It's a US budget everybody wanted, but nobody likes

Members of Congress may not celebrate their new budget with Roman candles when they go home for the Fourth of July, but at least they can tell voters that a spending blueprint for fiscal 1983 is on the books.

Not much more can be said for a budget that no one appears to like, including the narrow majorities in Senate and House that approved it.

The deficit is too high to please conservatives, cuts in social programs trouble liberals, and few lawmakers in an election year like the idea of raising taxes.

All these elements are embedded in the budget resolution, which calls for spending $769.8 billion, more than $20 billion worth of higher taxes and user fees, and a deficit of $103.9 billion in fiscal year 1983, beginning October 1.

As it stands, the budget raises as many questions as it answers. Culling through the figures, for example, the nonpartisan Congressional Budget Office (CBO) comes up with a prospective shortfall of $116.4 billion.

The CBO, directed by Alice M. Rivlin, supplies Congress with budget and economic information, much as the Office of Management and Budget does for the President.

The CBO'S higher deficit projection followed a request by a key Democratic senator that congressional experts take another hard look at the just-approved budget resolution.

Dr. Rivlin's staff, said Sen. Ernest F. Hollings (D) of South Carolina, was to use CBO revenue estimates, not those supplied by the US Treasury.

On that basis, said Rivlin in a telephone interview, the CBO came up with a list of differences, all of which add up to a deficit projection more than $12 billion higher than that foreseen by the budget resolution.

In two ways, according to the CBO, the federal government is likely to collect less money than the budget document anticipates. Tax revenues may be $4. 8 billion smaller and sales of offshore oil tracts may yield $3.8 billion less than the government expects.

The CBO also expects defense spending to be $1.8 billion higher and interest on the national debt to go $1.8 billion above the budget figure.

Looking down the road, CBO foresees a deficit of $92.7 billion in fiscal 1985 resulting from the just-passed budget, compared to a $60 billion shortfall forecast by the congressionally approved budget.

Apart from these conflicting estimates, the new budget contains $13.6 billion in what are called ''management savings,'' which would have to be achieved by the Reagan administration.

So far the financial markets, which hold the key to the performance of interest rates, show little enthusiasm for the congressional budget effort. Rates recently have gone up, not down.

The budget document sets overall limits on revenues and spending, but does not specify how these are to be achieved. That task belongs to separate appropriations committees, which take the budget guidelines for programs under their jurisdiction and work within them.

Last year, when President Reagan achieved a sweeping legislative triumph by pushing the 1982 budget through Congress, this was done in a single package.

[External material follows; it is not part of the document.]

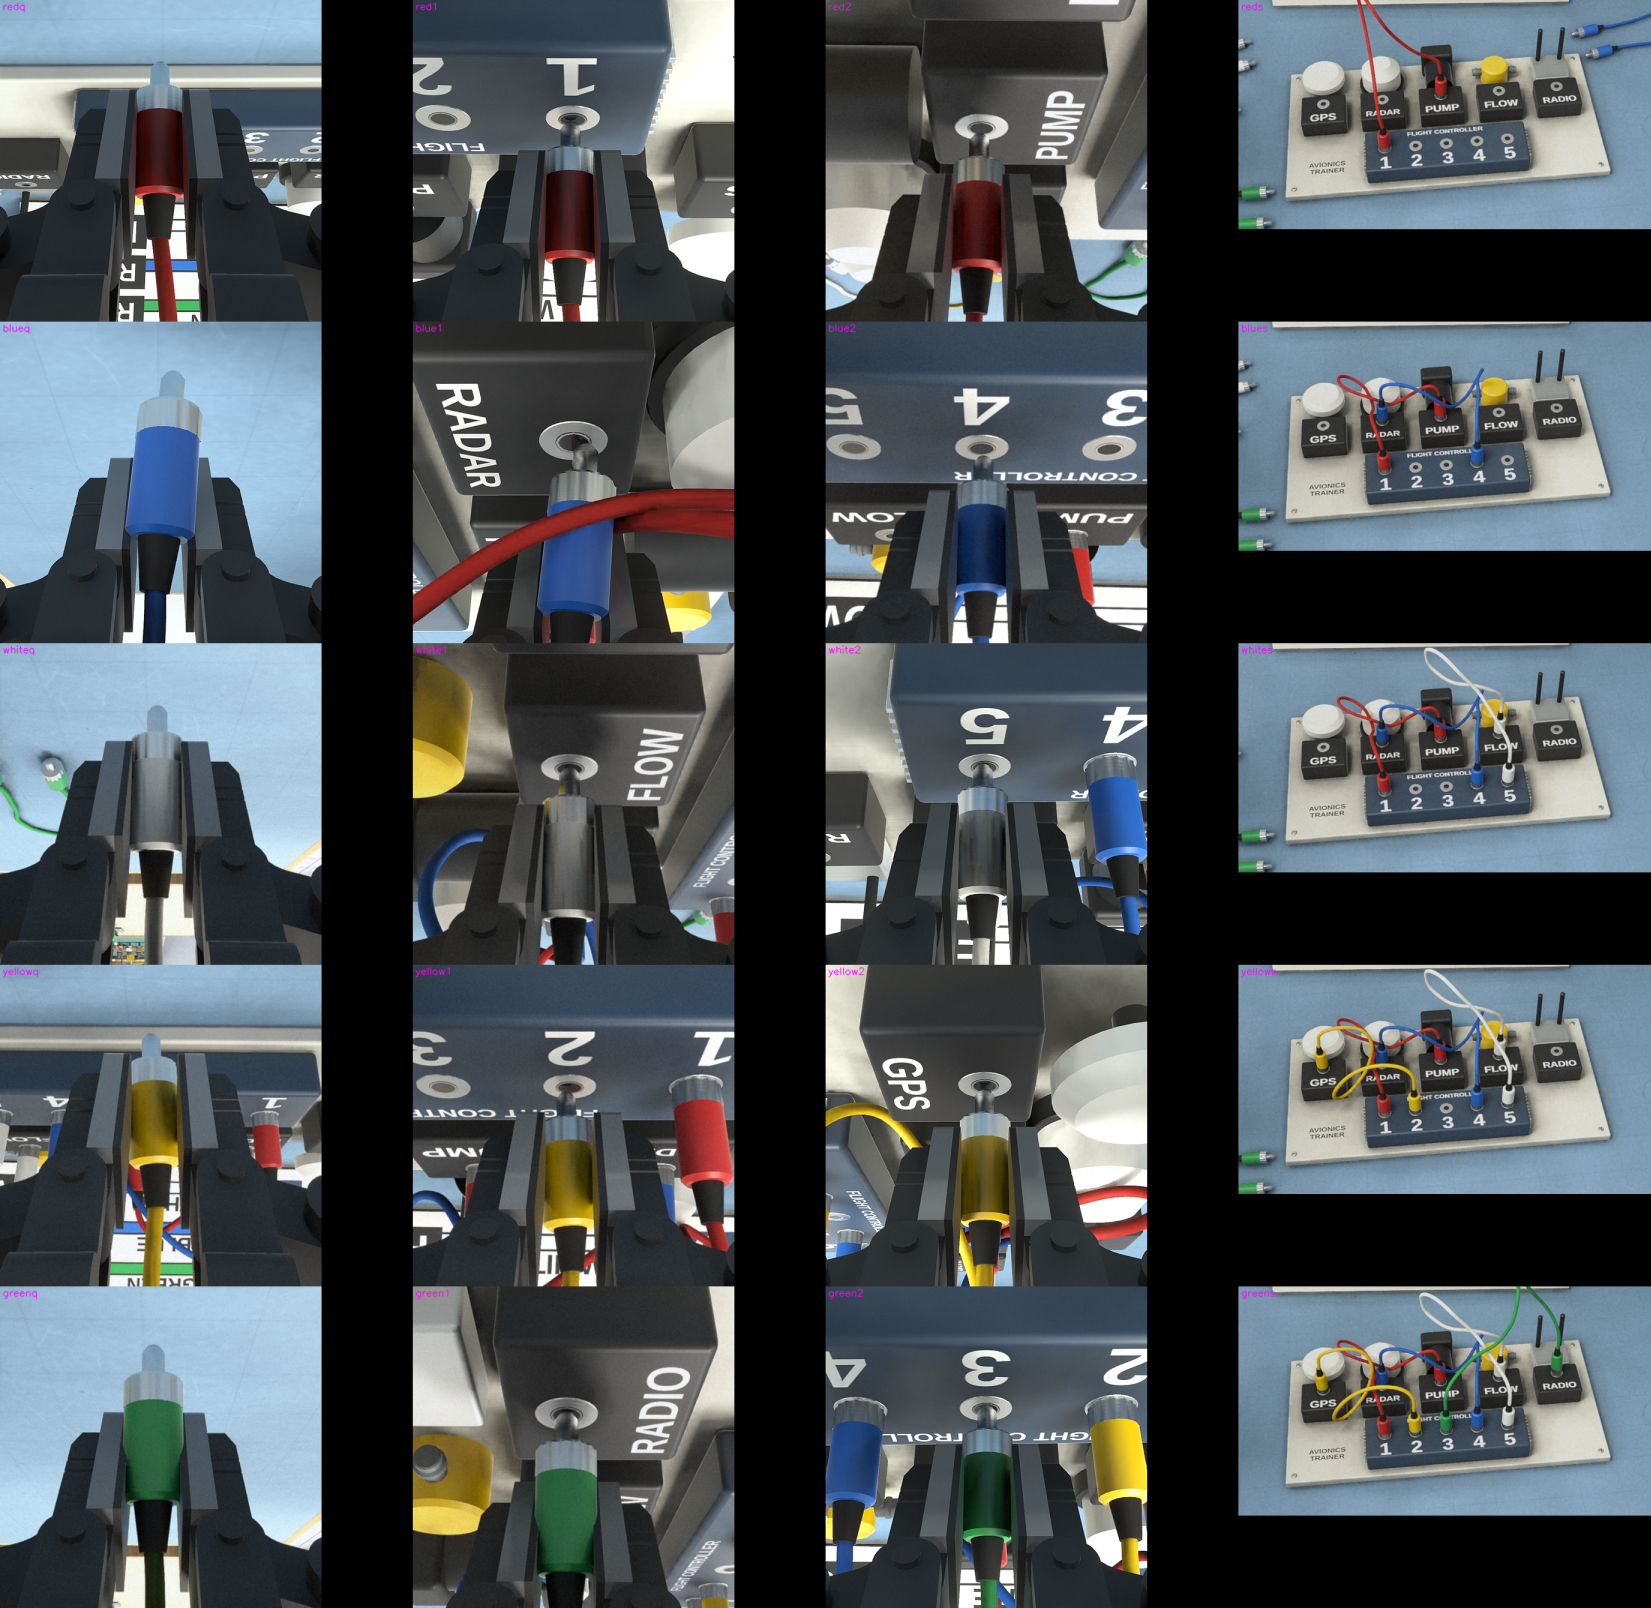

Lawmakers were able to avoid the spotlight - and the heat - of disgruntled lobbyists and constituents because they did not have to identify themselves with costs for specific popular programs.

As the year rolled on, charges multiplied that the 1982 Reagan budget, which Democrats and Republicans had clamored to endorse, was unfair to the poor.

This sprang largely from the fact that 65 percent of the budget - defense, social security, and interest on the debt - was exempt from cuts, leaving so-called discretionary programs vulnerable to the budget ax. Within that remaining 35 percent of the budget fall most of the programs on which disadvantaged Americans depend.

This time around House Speaker Thomas P. O'Neill Jr. (D) of Massachusetts decrees that the package will be broken up into separate bills. A spotlight will be on each one, as it moves through the committee stage and onto the floor of the House.

Senate committees are to report out their revenue and spending bills by July 20 and House committees by August 1. For those lawmakers facing the voters in November (all congressmen and one-third of the Senate), the choices may be excruciatingly hard.

They must, according to the budget guidelines just adopted, raise more than $ 20 billion in additional revenue and cut some popular programs below the levels of fiscal 1982.

All this means that the final 1983 budget may end up looking considerably different from the blueprint that emerged from the clutches of the conference committee and was reluctantly embraced by House and Senate.